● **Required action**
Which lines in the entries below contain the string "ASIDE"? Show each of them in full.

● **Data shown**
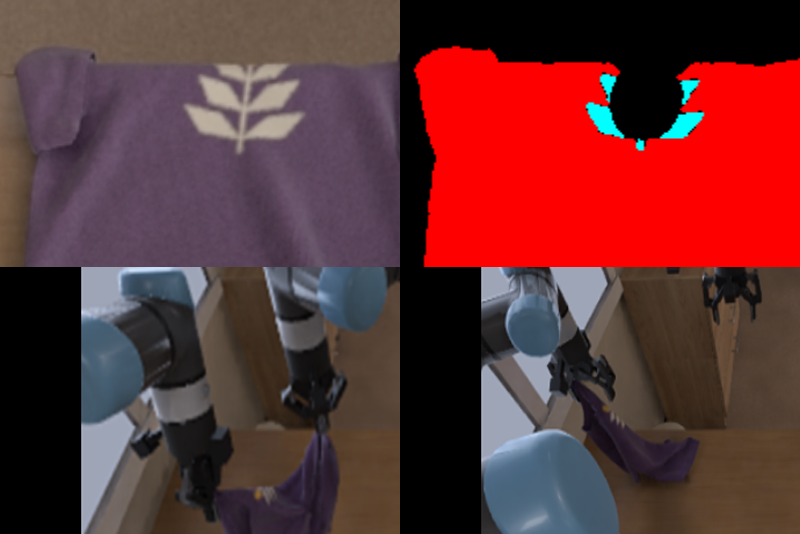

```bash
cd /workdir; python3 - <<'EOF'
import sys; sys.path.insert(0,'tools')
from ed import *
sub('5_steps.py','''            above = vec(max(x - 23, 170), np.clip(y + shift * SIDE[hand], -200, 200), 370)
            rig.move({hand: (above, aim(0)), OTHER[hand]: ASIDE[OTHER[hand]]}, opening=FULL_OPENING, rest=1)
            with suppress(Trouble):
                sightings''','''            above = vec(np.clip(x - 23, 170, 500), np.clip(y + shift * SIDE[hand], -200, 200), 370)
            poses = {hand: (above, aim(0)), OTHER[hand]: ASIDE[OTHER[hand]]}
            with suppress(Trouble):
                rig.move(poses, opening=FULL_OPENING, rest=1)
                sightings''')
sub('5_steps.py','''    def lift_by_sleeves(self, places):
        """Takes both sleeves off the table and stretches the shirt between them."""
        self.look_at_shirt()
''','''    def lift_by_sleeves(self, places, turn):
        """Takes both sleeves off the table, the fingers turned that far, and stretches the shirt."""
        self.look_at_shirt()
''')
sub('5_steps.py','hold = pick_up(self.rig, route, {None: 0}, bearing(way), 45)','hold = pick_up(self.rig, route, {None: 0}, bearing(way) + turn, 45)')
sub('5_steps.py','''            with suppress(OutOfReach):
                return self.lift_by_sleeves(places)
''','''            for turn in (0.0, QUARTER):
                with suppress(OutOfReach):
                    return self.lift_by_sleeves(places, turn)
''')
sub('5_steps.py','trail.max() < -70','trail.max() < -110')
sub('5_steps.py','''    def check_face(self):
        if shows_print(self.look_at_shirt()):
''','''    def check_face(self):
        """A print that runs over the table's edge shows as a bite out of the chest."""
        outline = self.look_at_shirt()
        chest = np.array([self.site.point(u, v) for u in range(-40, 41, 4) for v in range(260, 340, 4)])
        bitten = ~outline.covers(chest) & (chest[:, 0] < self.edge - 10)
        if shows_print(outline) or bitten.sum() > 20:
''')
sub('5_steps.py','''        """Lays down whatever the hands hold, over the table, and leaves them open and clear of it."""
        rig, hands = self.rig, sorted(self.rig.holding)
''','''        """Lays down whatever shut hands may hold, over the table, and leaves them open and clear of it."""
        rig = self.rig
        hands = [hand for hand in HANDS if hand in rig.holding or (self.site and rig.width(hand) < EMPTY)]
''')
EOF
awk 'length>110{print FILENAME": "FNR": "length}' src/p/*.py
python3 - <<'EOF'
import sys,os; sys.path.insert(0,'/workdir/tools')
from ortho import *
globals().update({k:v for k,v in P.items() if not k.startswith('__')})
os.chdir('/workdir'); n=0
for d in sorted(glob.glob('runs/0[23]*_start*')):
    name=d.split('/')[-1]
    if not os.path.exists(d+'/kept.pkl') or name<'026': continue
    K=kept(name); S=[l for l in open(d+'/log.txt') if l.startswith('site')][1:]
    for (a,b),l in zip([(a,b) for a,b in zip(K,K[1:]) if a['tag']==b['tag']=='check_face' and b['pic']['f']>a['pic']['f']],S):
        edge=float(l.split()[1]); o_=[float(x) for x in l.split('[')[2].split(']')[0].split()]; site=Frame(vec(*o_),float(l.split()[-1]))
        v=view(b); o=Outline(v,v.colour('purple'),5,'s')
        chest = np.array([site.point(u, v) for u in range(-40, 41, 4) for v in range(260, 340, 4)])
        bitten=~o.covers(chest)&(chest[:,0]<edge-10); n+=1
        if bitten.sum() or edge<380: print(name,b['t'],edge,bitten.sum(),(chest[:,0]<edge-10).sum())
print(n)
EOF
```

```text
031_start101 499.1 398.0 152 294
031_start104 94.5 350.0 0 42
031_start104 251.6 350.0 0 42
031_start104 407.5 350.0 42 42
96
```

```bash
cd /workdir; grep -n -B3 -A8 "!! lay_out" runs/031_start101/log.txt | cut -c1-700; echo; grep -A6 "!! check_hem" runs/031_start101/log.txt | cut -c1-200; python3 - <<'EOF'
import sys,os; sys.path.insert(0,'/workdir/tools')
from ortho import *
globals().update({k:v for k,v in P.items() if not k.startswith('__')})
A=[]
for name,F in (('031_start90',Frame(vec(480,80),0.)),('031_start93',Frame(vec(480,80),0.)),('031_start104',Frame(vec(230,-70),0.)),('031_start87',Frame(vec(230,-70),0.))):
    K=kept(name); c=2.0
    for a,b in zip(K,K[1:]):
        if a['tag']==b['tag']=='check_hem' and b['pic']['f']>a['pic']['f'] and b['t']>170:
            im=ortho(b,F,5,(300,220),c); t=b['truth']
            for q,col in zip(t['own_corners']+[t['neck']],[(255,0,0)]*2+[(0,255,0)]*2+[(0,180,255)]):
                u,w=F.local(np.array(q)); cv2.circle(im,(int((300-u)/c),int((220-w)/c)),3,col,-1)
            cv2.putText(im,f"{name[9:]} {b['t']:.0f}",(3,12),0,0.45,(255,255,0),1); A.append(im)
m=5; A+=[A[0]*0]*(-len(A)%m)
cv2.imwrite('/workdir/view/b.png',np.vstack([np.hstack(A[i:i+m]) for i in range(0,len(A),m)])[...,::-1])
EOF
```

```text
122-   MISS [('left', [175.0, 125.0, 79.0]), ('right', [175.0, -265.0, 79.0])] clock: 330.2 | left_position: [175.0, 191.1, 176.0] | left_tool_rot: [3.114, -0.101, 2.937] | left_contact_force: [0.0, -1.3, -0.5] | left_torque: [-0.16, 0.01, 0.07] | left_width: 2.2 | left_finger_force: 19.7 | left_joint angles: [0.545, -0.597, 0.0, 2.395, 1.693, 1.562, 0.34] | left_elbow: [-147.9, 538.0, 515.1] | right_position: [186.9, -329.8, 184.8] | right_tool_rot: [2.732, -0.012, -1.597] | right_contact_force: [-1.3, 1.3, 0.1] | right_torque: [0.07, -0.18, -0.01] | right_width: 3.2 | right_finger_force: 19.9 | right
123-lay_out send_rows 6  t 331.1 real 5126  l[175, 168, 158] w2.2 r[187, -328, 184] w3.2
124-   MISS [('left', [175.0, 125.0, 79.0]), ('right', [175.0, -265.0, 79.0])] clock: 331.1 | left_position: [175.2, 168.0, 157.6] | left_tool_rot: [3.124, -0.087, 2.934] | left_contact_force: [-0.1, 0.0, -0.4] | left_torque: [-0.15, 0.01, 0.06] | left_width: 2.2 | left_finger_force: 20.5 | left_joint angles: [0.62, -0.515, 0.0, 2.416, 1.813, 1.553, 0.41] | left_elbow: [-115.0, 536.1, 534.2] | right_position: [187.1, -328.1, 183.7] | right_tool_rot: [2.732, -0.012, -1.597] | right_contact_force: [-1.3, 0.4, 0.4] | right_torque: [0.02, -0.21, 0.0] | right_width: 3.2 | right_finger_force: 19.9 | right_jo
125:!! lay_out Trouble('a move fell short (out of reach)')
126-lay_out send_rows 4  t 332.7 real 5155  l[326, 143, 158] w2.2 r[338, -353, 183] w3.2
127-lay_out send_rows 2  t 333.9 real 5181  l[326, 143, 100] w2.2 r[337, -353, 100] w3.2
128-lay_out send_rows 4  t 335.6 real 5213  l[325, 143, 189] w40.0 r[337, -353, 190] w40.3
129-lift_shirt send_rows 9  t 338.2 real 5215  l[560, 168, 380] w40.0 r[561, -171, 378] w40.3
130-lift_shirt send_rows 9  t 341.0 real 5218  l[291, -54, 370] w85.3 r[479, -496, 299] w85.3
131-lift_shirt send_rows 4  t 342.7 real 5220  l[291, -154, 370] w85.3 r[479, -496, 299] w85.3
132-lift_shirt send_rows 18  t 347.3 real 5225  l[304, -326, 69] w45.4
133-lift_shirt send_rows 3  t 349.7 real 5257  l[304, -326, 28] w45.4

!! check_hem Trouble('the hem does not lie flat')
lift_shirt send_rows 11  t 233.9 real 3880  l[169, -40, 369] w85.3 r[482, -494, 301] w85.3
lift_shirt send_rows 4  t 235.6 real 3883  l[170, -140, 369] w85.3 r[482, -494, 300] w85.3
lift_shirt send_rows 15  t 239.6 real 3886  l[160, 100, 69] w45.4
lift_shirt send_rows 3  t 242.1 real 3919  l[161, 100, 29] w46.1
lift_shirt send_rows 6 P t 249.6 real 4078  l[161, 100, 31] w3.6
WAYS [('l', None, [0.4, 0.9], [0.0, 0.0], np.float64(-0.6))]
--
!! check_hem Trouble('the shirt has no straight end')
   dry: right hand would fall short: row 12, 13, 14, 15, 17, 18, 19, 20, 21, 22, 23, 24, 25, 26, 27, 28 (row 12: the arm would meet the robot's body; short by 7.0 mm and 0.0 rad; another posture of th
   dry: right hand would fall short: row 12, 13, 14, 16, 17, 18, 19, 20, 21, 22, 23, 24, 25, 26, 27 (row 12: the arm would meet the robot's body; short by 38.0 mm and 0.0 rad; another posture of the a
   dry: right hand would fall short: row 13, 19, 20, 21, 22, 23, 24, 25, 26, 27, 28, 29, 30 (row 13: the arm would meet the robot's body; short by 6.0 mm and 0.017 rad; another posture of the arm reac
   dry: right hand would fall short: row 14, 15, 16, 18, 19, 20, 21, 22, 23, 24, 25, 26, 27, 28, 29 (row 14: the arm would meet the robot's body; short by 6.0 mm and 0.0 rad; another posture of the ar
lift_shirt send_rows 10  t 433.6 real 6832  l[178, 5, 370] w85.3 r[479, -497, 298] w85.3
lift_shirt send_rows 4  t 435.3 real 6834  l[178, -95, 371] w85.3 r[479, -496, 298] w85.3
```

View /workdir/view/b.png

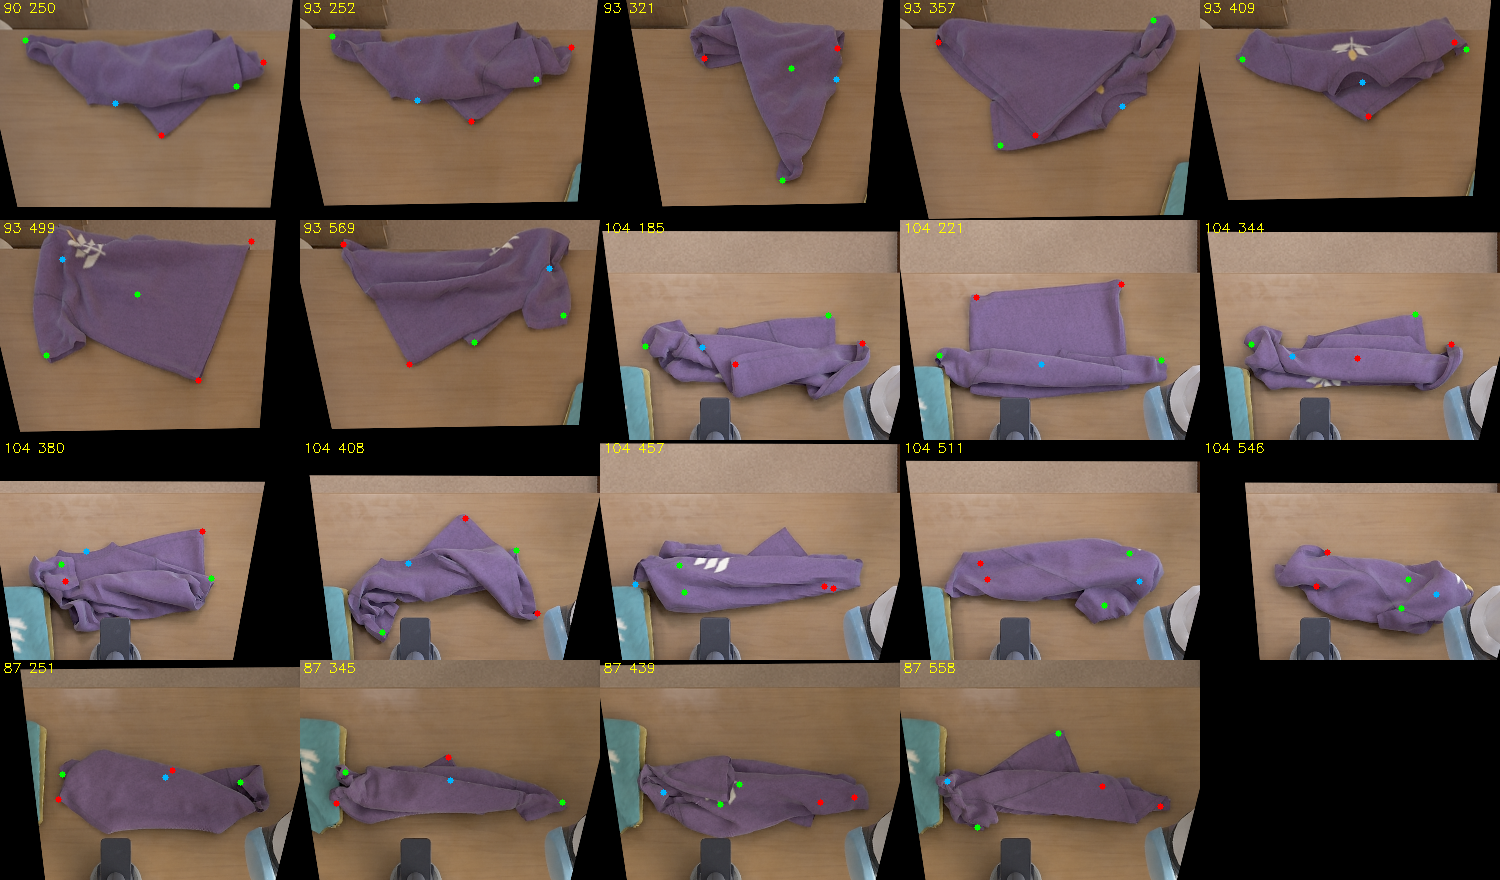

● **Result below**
            rig.move({hand: (above, aim(0)), OTHER[hand]: ASIDE[OTHER[hand]]}, opening=FULL_OPENING, rest=1)
            poses = {hand: (above, aim(0)), OTHER[hand]: ASIDE[OTHER[hand]]}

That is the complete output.